ブッシュさんの「48時間宣言」を受けて、スタッフ一同かなり参りました。この調子で行くと、48時間後ってちょうど出発の日。そこで、スクール長はアメリカ遠征部隊の保護者会長に電話をしました。

「以前の保護者会でもお話しましたが、このまま行くと、出発当日に開戦しそうです。チームが成り立たないようなら、体験旅行自体をキャンセルしたいと思います。保護者の方々に、最終の判断をしていただくよう連絡をお願いできませんか。キャンセルしたい方は、直接私まで連絡ください。」

スクール長だけは、たとえ戦争で旅行が中止になったとしても、アメリカのみなさんのところにお詫びに行く・・・と言っており、それを聞いたある保護者は「それなら、うちの子も連れて行ってくれないでしょうか。」なんて言ったそうです・・・。

その後、スクール長は朝まで連絡を待ってみましたが、どこからもキャンセルの連絡はなし。

かくして、戦争開始まで秒読みの3月18日、中学生16名、選手の家族2名、スタッフ2名の計20名のアメリカ遠征部隊は、2日後の出発を決定したのでした。



3月20日(木)-日本時間

いよいよ出発の日を迎えました。11時に松山空港に集合。・・・と同時に、アメリカが攻撃を開始したとのニュース・・・。「やっぱり・・・」とは思っていましたが、もう行くと決めた以上、いまさらジタバタしても始まりません。空港で、出発前の参加者を1人ずつデジカメで撮影しました。さまざまな体験を終えて、帰ってきたときには、どんな顔になっているんだろう・・・と楽しみに思いながら。

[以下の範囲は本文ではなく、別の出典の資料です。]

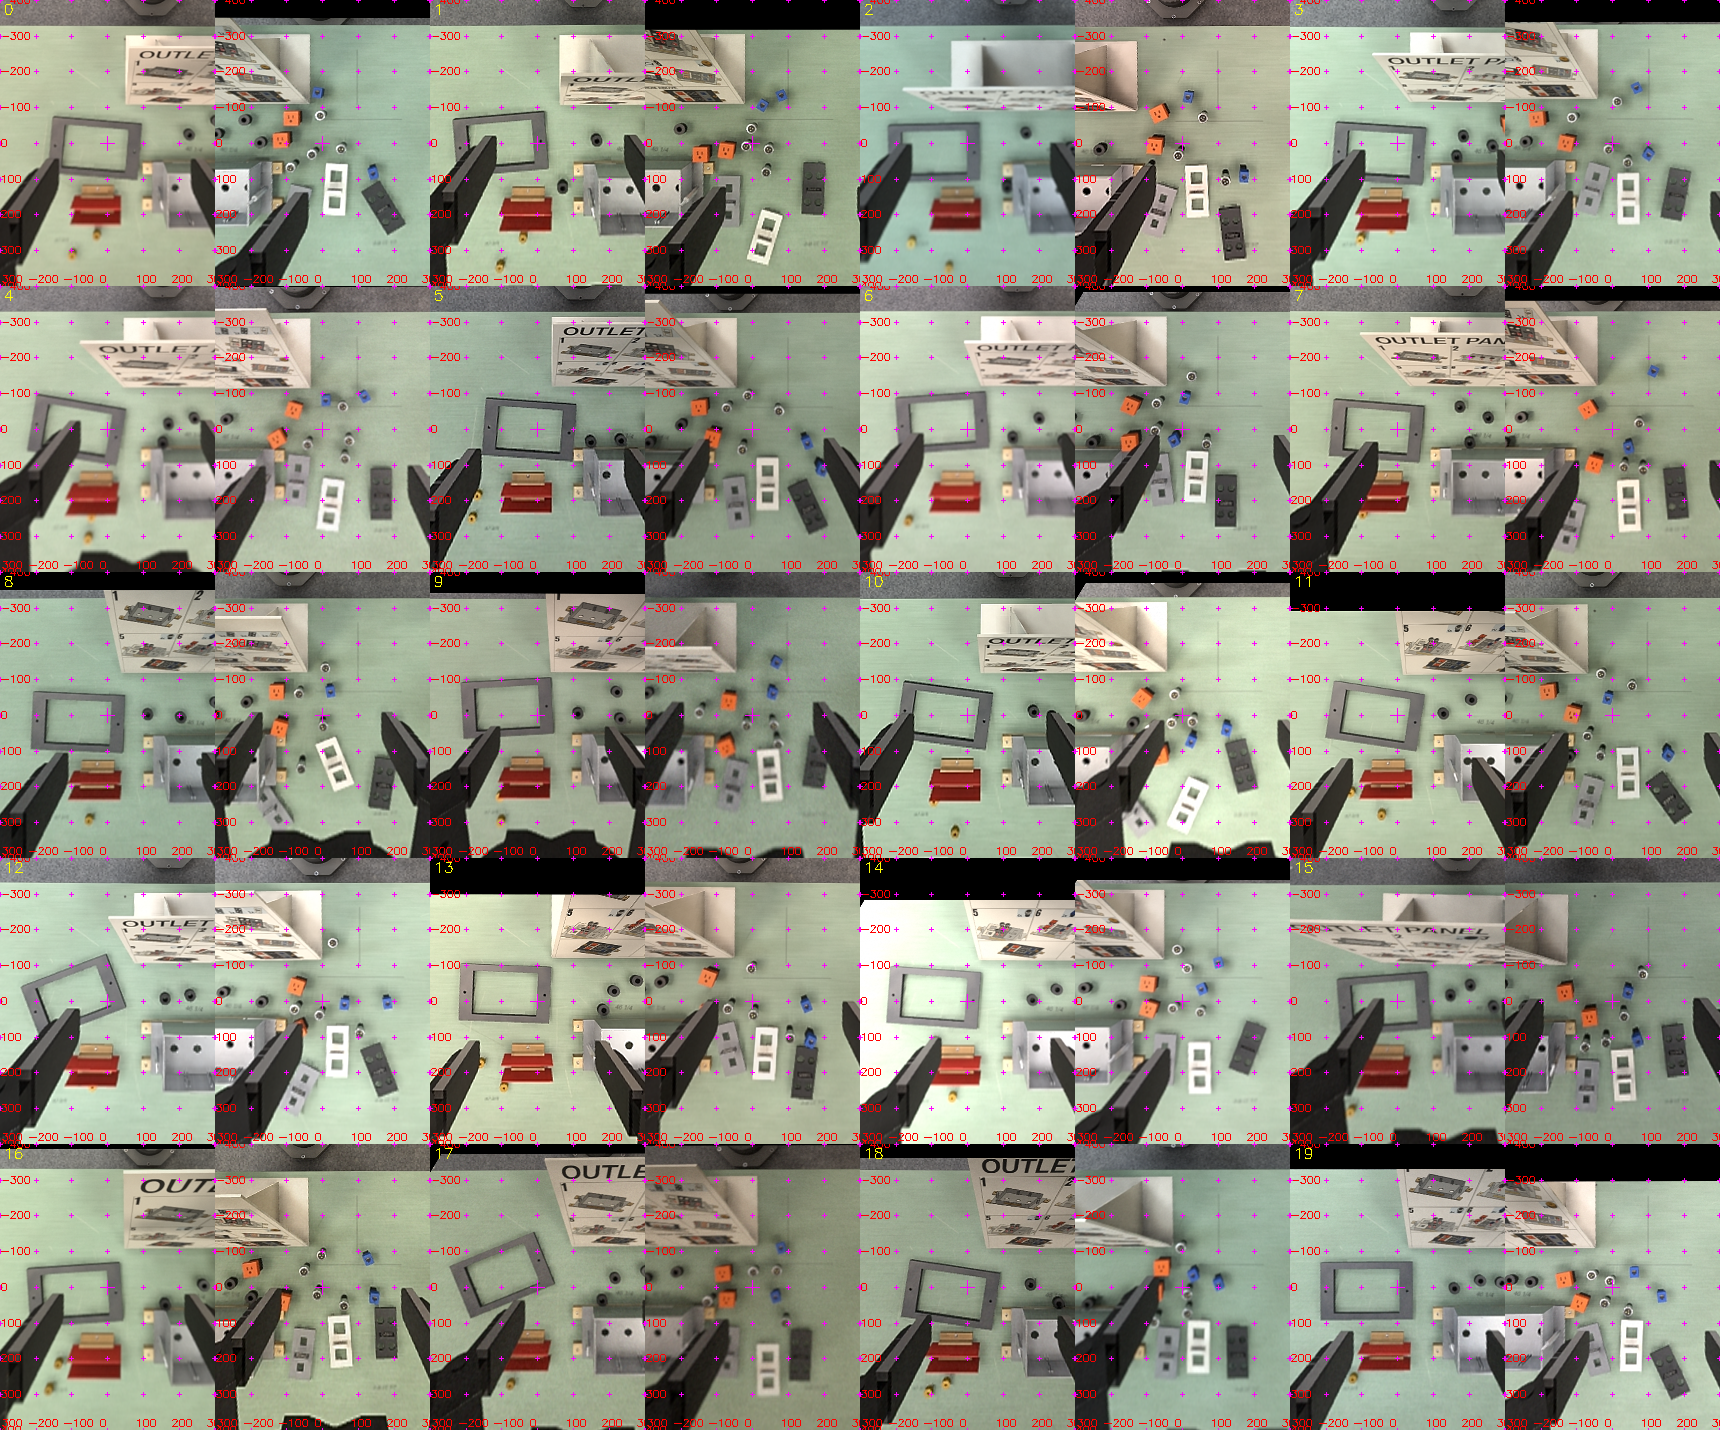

チェックインを済ませて、荷物を預けて、さぁ、搭乗ゲートに向かおうとしたそのとき、「コーチぃ・・・」後でなんともいえない声が。振り返ってみると、チームの荷物が入ったスーツケースを担当する係になったY太が、「これダメだって・・・」アメリカへの視察以来、お世話になった方々のためのおみやげが、重量オーバーなんだそうです。「そんなことがあるのね」なんてのんきに言っている間に、優しい空港のお姉さんがなんとか対応してくれ、今度こそ無事に乗り込めました。

(NH590便 松山12:15-13:35羽田)

羽田についたら、今度はバスに乗り換えて成田まで向かいます。1時間ちょっとの睡眠をとる者もいれば、乗っている間中エンドレスにしゃべりつづけている者も。この先大丈夫かなぁ・・・。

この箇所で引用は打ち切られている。